Владимир поднял золотистый листок березы и сухой палочкой, словно иглой, прикрепил к шершавому стволу сосны.

— Это, Надюша, для твоих первых упражнений. — Достал револьвер и подал недоумевающей жене. — Держи.

— Зачем, Володя? Стрельба — дело не женское.

— Да? Ты так думаешь? По глазам вижу, что уже отказываешься от своих слов. И правильно делаешь. Для революционеров, Надюша, нет деления на женское и мужское дело, — все должны, все обязаны уметь стрелять. И стрелять метко, как говорят — в яблоко. Помнишь, Вильгельм Телль? А у нас вместо яблока — березовый лист. По размеру примерно такой же.

— Наши женщины прежде всего революционные сестры милосердия. Перевязывать раненых…

— Не только. В Лувре я видел картину великого Делакруа «Свобода, ведущая народ на баррикаду». Художник написал по свежим следам боев. В правой руке отважной француженки, выписанной великолепно и одухотворенно, развивается национальный флаг, а левой она сжимает винтовку.

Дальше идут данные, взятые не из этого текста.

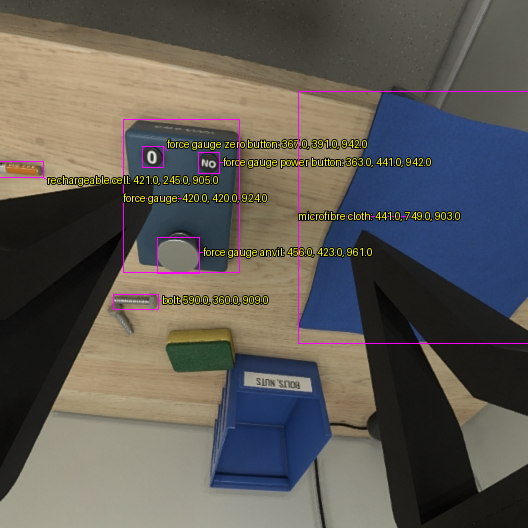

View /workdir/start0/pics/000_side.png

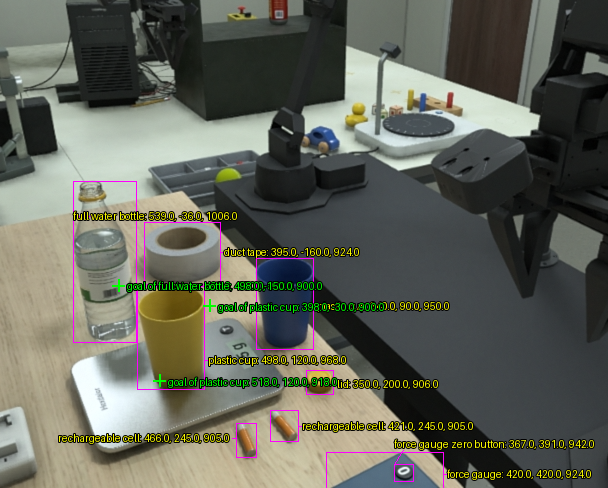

И это отлично! Не только знаменем — винтовкой Свобода воодушевляет наступающих, зовет вперед. И рабочего, и студента в котелке, и маленького парижского га-мена — будущего Гавроша из романа Виктора Гюго. Очень хорошо! И, когда я смотрел на эту изумительную картину, мне весь флаг казался красным, представились баррикадные бои Парижской коммуны.

Коммуна!.. Надя любила слушать, когда муж говорил о местах боев во французской столице. Он рассказывал горячо и с такими деталями, будто сам находился среди коммунаров: там-то была особенно жестокая схватка, там-то отличился такой-то. Слушая его, она ясно представляла себе и заседания Коммуны в ратуше, и свержение Вандомской колонны, и залитые кровью улицы, и багровую Сену, и кладбище Пер-Лашез. Не зря Володя съездил в Париж!..

Однажды спросила: «Баррикады неизбежны?» Он ответил: «Думаю, что да. Буржуазия, по всей вероятности, не сделает пролетариату мирной уступки, а в решительный момент прибегнет к оружию для защиты своих привилегий. Тогда рабочему классу не останется другого пути, кроме революции». И Володя прав: умение стрелять может пригодиться каждому революционеру.